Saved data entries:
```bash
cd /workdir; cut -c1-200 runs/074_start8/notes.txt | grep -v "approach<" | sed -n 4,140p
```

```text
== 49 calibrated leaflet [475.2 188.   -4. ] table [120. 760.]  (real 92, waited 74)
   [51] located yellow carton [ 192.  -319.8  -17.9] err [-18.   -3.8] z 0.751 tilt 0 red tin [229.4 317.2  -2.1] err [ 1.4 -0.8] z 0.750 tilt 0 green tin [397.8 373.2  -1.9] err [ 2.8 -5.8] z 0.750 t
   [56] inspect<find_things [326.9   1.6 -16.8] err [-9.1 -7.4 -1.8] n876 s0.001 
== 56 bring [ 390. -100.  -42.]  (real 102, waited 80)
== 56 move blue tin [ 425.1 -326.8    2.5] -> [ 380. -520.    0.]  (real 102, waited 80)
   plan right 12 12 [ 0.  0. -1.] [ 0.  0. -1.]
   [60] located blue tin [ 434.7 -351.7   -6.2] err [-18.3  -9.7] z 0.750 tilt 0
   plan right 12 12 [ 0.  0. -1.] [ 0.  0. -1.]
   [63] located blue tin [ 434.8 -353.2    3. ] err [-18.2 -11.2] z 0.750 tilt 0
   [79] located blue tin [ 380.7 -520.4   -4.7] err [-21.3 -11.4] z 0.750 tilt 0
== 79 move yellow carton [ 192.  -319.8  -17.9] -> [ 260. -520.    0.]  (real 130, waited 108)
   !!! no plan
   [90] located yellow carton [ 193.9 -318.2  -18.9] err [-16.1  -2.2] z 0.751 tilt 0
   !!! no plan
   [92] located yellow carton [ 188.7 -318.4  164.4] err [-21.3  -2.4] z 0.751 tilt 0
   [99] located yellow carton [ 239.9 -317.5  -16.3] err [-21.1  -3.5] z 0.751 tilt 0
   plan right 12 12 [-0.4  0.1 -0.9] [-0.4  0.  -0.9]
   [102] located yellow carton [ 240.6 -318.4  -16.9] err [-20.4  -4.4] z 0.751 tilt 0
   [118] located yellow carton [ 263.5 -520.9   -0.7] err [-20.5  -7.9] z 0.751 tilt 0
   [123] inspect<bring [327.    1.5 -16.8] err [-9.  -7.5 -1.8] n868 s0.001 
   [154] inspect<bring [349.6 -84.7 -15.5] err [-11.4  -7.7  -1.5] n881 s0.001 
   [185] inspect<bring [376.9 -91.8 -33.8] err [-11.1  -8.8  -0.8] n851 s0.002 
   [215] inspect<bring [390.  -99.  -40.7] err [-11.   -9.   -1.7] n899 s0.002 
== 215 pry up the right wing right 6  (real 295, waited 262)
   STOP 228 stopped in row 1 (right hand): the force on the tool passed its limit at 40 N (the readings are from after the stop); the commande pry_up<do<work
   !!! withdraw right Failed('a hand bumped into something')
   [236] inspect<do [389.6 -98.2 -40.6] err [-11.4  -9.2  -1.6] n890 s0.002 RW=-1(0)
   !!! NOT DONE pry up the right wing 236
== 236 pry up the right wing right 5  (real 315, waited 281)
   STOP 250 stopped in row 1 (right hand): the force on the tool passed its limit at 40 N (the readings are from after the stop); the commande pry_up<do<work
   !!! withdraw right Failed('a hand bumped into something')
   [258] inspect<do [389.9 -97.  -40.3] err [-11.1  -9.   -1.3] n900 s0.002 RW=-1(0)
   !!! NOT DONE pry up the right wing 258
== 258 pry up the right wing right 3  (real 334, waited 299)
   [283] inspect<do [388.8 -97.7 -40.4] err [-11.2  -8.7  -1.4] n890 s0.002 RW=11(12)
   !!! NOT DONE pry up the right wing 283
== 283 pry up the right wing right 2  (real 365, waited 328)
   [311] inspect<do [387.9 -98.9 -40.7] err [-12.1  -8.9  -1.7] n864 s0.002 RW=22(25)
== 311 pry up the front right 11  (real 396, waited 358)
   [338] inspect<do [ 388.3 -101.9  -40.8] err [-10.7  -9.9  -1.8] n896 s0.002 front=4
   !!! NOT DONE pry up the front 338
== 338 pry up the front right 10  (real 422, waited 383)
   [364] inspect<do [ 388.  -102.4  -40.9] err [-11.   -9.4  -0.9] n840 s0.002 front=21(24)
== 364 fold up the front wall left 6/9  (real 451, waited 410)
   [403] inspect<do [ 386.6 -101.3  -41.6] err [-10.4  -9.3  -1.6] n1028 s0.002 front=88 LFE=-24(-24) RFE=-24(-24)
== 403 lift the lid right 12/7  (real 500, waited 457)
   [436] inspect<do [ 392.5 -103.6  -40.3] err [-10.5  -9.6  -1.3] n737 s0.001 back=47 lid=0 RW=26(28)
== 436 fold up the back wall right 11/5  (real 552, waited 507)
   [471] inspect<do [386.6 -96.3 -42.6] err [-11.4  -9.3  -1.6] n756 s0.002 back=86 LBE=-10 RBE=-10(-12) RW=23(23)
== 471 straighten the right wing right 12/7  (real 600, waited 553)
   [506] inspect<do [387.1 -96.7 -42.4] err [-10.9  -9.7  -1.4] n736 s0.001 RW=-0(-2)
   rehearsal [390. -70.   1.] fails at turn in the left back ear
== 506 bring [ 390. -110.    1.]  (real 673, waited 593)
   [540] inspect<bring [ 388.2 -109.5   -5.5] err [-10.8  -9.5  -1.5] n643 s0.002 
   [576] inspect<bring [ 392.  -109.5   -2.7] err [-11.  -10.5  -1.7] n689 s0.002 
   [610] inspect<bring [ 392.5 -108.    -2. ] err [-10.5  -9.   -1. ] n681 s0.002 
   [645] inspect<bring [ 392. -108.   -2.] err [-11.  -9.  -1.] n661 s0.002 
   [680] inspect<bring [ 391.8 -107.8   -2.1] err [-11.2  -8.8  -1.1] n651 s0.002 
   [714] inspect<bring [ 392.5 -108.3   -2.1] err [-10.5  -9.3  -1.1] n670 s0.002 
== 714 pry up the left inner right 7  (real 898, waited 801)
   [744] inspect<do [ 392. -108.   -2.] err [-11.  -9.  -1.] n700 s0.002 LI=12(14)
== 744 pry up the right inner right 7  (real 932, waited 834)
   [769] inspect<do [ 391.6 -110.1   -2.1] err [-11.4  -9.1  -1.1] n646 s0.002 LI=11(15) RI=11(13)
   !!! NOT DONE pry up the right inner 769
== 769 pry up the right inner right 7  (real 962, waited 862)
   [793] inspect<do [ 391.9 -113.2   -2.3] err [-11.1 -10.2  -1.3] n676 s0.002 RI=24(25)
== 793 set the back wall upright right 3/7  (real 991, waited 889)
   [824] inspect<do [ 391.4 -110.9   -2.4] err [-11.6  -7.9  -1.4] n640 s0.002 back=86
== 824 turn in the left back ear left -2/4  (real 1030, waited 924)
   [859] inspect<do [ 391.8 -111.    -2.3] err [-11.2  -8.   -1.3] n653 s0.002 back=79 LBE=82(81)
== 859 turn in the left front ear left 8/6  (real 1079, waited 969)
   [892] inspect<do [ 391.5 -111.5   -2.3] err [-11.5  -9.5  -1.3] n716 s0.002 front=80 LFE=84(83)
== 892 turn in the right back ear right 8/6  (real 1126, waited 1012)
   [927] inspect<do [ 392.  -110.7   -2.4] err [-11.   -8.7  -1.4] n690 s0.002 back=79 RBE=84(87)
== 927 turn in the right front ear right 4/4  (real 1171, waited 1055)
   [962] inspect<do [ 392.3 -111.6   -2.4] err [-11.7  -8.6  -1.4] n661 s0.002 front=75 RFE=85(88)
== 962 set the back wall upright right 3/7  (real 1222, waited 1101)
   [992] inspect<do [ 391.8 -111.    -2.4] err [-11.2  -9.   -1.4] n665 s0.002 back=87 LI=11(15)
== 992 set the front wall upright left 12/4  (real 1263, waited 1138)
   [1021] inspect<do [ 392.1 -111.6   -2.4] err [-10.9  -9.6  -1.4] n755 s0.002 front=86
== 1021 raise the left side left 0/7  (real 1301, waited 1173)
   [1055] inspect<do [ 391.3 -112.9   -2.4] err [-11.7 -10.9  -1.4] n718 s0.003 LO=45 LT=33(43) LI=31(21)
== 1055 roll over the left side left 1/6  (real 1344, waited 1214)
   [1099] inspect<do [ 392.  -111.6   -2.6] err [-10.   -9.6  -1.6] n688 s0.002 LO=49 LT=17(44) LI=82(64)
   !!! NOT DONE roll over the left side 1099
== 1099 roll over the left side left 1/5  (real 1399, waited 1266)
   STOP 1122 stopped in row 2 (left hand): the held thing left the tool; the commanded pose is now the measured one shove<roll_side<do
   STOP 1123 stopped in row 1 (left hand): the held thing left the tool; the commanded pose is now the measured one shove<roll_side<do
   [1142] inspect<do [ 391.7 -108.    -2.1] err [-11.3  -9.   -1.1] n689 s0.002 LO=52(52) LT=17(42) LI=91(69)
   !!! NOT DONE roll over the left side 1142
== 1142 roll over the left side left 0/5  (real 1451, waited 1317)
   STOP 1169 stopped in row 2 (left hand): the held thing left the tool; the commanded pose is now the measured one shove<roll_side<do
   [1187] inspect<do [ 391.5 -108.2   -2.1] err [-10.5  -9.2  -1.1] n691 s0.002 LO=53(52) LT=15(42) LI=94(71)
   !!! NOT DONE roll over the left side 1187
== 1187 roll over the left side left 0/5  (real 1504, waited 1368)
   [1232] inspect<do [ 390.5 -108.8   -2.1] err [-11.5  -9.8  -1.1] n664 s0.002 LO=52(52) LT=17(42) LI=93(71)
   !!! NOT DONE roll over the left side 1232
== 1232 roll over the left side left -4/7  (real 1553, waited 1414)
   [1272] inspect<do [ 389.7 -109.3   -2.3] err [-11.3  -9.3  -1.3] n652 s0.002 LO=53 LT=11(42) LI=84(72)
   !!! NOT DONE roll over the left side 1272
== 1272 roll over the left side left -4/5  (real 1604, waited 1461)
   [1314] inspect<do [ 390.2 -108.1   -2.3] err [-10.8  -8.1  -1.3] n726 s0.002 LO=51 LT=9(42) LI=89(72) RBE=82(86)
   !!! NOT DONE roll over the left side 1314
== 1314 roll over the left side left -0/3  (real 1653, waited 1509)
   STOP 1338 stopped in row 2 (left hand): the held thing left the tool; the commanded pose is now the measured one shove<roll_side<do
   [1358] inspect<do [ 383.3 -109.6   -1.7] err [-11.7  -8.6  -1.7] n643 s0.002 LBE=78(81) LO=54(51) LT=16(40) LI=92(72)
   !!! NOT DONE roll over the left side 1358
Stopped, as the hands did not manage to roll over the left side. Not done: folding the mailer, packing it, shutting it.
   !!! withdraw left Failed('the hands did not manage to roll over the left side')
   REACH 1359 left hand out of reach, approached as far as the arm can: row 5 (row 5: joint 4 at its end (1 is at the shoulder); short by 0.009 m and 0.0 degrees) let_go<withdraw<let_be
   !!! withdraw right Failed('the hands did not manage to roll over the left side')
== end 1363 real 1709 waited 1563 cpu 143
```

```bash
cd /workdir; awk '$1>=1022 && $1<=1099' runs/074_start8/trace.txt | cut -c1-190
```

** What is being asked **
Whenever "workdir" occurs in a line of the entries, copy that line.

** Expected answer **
cd /workdir; cut -c1-200 runs/074_start8/notes.txt | grep -v "approach<" | sed -n 4,140p
cd /workdir; awk '$1>=1022 && $1<=1099' runs/074_start8/trace.txt | cut -c1-190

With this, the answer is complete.